Er war ein paar Schritte gegangen, als ihm plötzlich ein Geräusch auffiel, das sich von dem Rauschen, das ein ständiger Unterton im Gebäude war, unterschied. Da er ein gutes Gehör hatte, fiel es ihm leicht herauszufinden, um was es sich da handelte: Schritte. Und dann hörte er noch etwas weiteres, eine flüsternde Unterhaltung vielleicht, oder auch nur angestrengtes Atmen. Obwohl ihm eine Begegnung hier, im Dunkel des Ganges, ein wenig unheimlich war, wusste er doch, dass es seine einzige Chance auf Aufklärung war. Zudem war er im Vorteil.

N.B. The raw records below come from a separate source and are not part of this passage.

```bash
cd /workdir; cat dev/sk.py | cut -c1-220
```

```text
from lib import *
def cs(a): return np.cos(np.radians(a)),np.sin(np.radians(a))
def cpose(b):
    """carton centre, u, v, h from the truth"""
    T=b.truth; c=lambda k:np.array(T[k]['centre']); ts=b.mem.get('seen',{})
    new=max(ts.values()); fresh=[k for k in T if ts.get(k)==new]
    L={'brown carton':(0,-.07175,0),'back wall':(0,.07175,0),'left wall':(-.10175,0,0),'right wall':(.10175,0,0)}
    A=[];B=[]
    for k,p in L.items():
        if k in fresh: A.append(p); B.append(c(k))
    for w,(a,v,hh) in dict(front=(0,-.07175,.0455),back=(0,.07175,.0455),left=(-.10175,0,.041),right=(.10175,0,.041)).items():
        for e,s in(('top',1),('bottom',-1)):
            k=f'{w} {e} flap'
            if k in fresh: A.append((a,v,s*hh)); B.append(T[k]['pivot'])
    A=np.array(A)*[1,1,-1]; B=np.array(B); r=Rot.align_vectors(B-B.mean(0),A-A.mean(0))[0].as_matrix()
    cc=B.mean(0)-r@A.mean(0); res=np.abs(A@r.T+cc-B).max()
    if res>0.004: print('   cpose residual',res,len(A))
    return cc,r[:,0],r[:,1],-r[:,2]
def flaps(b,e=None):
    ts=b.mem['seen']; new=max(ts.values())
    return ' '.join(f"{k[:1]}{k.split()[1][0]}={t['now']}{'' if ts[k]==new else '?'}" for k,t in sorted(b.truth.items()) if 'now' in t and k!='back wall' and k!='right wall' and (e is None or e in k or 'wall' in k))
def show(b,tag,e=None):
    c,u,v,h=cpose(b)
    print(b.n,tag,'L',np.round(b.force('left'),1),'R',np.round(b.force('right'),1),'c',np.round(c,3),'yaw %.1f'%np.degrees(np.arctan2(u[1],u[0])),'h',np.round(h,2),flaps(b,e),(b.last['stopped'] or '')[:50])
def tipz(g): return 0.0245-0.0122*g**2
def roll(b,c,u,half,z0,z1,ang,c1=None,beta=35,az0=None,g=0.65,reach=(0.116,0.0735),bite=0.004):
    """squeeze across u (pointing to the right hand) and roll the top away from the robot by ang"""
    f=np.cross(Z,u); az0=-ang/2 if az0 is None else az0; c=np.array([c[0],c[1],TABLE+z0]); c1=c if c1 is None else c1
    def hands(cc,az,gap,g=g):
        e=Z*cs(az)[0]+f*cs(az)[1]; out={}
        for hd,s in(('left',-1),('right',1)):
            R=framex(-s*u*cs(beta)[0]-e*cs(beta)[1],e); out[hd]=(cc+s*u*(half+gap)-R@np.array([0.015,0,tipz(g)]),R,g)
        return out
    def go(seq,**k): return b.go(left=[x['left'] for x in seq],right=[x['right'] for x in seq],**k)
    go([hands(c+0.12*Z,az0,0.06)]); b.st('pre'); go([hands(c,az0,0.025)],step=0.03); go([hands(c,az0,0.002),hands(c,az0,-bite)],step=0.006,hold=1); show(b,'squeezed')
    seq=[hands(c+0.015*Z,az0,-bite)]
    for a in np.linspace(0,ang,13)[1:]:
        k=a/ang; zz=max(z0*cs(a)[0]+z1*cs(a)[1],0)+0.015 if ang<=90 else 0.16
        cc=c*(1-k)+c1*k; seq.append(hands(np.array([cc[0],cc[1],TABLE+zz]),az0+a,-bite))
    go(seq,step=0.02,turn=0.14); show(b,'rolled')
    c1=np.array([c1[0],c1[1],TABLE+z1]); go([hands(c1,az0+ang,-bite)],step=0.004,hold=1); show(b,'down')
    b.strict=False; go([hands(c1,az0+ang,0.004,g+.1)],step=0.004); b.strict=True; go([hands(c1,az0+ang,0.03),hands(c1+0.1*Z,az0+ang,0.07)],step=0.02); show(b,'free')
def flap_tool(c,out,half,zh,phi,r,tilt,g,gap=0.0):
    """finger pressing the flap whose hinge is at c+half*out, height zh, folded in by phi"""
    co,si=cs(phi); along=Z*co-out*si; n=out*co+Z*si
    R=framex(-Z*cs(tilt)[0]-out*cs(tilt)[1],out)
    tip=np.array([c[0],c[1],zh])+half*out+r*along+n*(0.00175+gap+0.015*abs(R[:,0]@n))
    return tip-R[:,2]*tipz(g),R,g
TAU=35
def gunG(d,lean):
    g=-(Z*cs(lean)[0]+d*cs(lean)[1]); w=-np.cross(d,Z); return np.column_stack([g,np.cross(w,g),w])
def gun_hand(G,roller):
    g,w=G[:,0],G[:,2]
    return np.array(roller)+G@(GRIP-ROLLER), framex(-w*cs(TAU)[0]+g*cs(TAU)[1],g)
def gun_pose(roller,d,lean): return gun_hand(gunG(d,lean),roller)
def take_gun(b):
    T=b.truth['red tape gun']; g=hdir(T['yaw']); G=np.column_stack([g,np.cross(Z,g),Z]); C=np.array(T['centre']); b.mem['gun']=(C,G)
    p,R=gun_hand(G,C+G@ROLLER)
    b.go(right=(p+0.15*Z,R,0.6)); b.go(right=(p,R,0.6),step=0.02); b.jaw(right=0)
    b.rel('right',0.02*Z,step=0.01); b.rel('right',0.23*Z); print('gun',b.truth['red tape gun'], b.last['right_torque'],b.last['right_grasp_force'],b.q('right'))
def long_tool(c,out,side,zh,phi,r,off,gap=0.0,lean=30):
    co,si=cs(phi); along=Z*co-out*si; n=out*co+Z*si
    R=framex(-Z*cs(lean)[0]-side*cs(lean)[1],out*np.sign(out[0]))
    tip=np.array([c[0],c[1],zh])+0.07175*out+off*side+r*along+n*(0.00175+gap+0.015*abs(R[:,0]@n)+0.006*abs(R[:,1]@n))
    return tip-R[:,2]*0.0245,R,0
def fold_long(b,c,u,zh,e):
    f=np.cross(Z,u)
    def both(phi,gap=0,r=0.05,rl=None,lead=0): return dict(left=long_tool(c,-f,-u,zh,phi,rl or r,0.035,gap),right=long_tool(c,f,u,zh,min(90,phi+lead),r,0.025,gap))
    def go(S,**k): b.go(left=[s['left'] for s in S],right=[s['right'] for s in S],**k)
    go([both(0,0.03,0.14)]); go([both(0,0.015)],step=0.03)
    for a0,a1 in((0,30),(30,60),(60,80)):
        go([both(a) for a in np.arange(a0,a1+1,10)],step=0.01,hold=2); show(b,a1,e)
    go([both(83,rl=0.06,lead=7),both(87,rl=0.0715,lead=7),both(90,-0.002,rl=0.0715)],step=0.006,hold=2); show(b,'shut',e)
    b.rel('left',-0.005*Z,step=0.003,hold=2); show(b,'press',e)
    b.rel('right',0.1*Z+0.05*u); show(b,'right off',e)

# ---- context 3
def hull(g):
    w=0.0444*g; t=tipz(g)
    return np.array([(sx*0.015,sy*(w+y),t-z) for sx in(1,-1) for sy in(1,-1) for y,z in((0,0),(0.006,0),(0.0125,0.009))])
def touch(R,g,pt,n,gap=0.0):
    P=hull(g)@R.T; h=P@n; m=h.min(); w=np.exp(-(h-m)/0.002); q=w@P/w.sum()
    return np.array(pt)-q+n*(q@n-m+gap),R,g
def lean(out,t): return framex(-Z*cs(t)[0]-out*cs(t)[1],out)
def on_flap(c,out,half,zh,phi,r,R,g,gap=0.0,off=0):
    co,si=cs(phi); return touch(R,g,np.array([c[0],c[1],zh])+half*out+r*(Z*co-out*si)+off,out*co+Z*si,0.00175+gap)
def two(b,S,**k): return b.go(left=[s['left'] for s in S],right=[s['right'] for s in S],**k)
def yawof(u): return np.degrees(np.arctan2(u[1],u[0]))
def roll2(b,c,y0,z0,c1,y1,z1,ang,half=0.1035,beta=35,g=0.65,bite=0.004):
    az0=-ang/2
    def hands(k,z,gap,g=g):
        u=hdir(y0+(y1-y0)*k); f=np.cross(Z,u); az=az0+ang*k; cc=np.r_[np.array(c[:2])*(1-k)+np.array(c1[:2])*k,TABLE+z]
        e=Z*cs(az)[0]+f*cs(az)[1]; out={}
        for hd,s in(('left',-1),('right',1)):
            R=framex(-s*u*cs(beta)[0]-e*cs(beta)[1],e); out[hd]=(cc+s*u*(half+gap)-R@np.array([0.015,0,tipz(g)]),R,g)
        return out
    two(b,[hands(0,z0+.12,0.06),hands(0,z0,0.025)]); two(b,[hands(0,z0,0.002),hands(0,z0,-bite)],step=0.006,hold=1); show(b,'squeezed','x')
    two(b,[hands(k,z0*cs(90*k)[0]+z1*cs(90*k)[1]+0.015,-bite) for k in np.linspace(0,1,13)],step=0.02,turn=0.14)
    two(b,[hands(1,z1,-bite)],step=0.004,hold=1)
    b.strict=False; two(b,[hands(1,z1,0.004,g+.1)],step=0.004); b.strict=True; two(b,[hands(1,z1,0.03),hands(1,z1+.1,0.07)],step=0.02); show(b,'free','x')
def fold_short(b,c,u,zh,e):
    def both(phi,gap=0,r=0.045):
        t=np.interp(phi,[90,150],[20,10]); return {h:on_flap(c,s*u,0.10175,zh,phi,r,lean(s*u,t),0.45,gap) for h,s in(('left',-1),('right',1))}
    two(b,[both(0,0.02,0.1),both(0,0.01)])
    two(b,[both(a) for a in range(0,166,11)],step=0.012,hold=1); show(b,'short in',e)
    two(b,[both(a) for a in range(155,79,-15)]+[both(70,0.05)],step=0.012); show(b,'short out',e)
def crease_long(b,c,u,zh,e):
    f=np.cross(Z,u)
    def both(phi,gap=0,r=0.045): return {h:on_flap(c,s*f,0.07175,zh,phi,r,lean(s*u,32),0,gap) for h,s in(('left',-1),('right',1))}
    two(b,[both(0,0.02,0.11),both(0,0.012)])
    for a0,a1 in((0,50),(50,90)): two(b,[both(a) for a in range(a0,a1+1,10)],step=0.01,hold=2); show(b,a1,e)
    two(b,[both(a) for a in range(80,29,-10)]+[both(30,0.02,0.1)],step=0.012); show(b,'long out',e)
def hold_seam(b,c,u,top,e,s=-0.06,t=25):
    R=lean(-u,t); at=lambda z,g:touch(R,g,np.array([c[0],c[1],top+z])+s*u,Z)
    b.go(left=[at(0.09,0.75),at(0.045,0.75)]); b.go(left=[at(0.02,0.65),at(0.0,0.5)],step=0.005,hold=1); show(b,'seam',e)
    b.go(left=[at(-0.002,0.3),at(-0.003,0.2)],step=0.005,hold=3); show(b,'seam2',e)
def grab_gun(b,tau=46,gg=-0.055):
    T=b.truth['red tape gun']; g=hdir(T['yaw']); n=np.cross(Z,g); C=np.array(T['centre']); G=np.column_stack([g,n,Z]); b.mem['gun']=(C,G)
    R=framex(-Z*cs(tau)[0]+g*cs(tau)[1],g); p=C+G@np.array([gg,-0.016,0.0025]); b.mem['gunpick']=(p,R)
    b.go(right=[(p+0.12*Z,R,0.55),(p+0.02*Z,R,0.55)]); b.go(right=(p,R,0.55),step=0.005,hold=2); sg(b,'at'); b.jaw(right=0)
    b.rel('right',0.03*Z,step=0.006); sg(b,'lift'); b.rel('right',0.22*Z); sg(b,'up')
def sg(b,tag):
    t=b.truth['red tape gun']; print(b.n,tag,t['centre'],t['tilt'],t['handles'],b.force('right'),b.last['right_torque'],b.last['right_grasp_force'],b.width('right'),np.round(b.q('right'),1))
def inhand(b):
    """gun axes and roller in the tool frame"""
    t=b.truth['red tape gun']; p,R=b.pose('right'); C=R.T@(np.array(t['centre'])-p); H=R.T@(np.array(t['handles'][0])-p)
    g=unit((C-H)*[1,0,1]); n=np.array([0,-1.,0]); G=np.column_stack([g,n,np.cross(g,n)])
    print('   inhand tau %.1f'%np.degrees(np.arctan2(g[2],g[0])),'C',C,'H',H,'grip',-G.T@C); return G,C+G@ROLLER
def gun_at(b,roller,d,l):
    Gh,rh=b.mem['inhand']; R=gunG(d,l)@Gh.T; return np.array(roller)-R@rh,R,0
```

Er klemmte sich die Taschenlampe zwischen Kinn und Hals und suchte in seiner Aktentasche nach dem Schocker. Als er ihn gefunden hatte, steckte er ihn in seine Manteltasche und nahm die Taschenlampe wieder in seine rechte Hand. Nicht dass er vorgehabt hätte, die Waffe zu benutzen, das lag ihm fern, aber ihm war ihr Einschüchterungspotenzial durchaus bewusst.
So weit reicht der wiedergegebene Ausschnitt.